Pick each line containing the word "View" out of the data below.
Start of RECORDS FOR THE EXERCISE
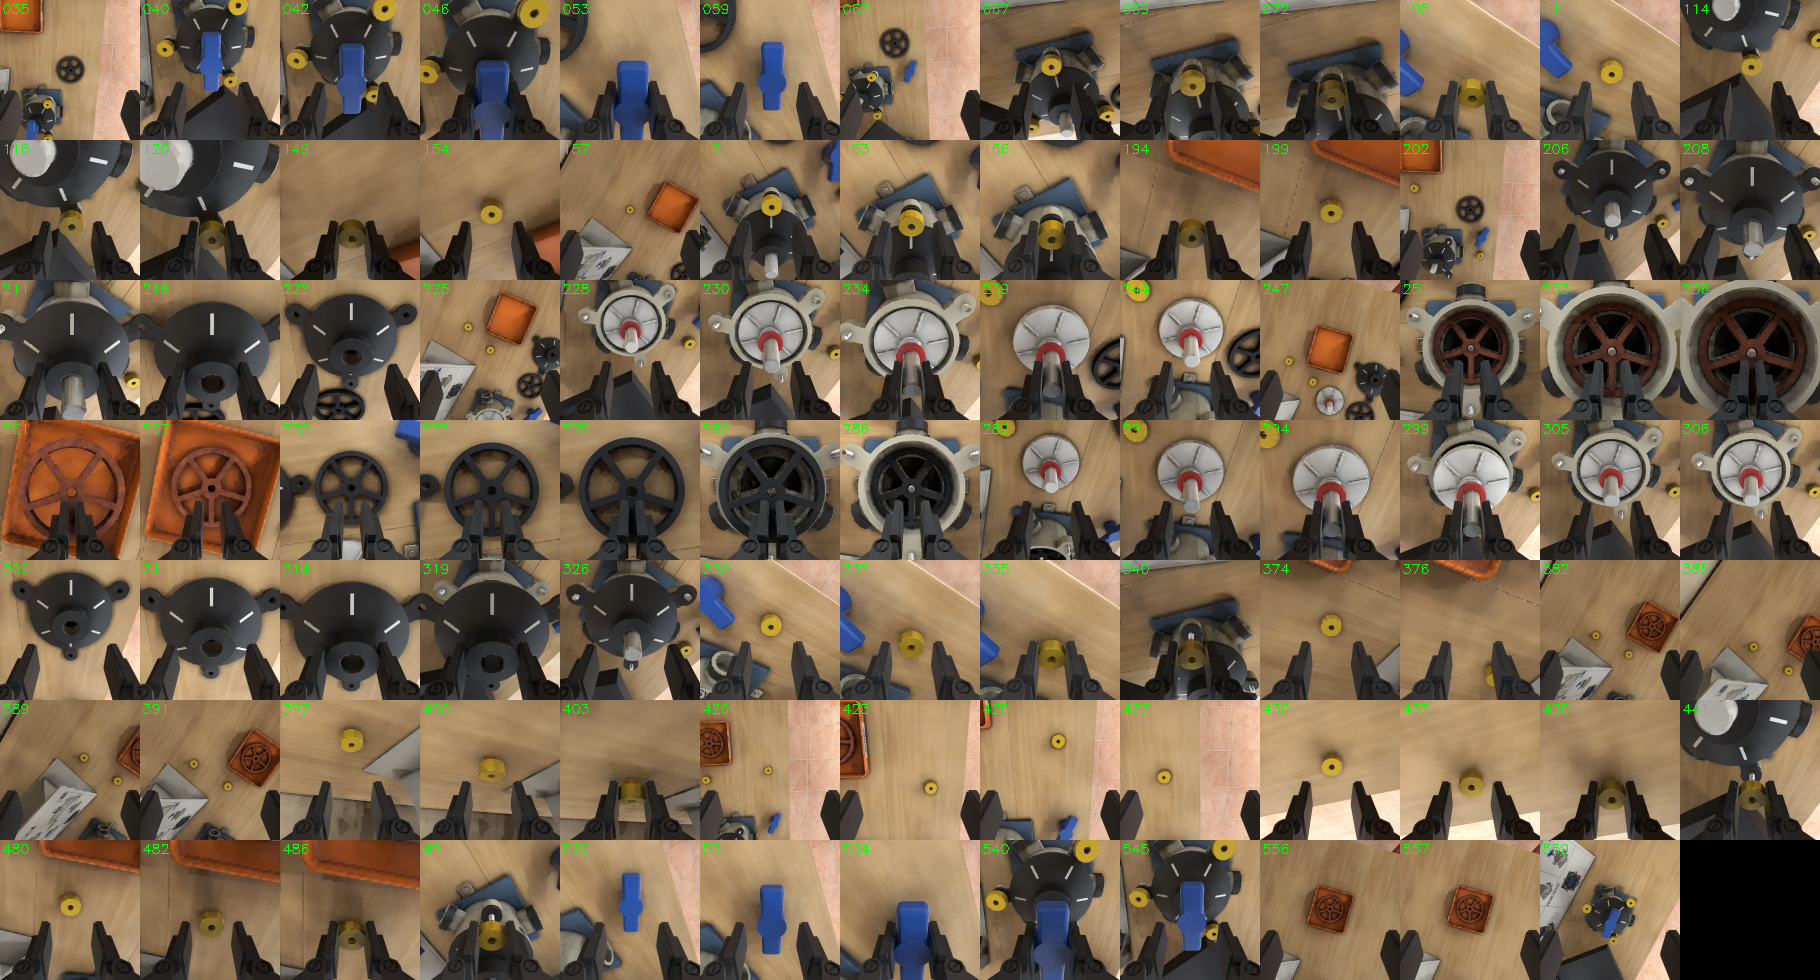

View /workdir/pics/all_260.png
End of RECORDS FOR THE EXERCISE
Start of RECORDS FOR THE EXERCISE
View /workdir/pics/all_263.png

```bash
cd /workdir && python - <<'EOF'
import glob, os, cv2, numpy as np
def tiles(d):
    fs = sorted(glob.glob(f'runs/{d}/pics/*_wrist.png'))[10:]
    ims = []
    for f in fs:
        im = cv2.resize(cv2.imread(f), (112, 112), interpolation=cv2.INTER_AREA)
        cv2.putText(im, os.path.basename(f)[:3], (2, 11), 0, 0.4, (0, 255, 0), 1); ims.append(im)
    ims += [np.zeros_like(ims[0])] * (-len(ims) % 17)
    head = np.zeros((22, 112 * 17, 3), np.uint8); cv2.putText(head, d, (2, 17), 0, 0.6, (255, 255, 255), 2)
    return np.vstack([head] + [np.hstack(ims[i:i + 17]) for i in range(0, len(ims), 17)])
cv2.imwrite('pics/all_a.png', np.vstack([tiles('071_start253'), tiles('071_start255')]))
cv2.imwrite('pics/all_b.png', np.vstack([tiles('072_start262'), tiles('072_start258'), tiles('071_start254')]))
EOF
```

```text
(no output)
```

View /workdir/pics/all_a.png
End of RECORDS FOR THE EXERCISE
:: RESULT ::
View /workdir/pics/all_260.png
View /workdir/pics/all_263.png
View /workdir/pics/all_a.png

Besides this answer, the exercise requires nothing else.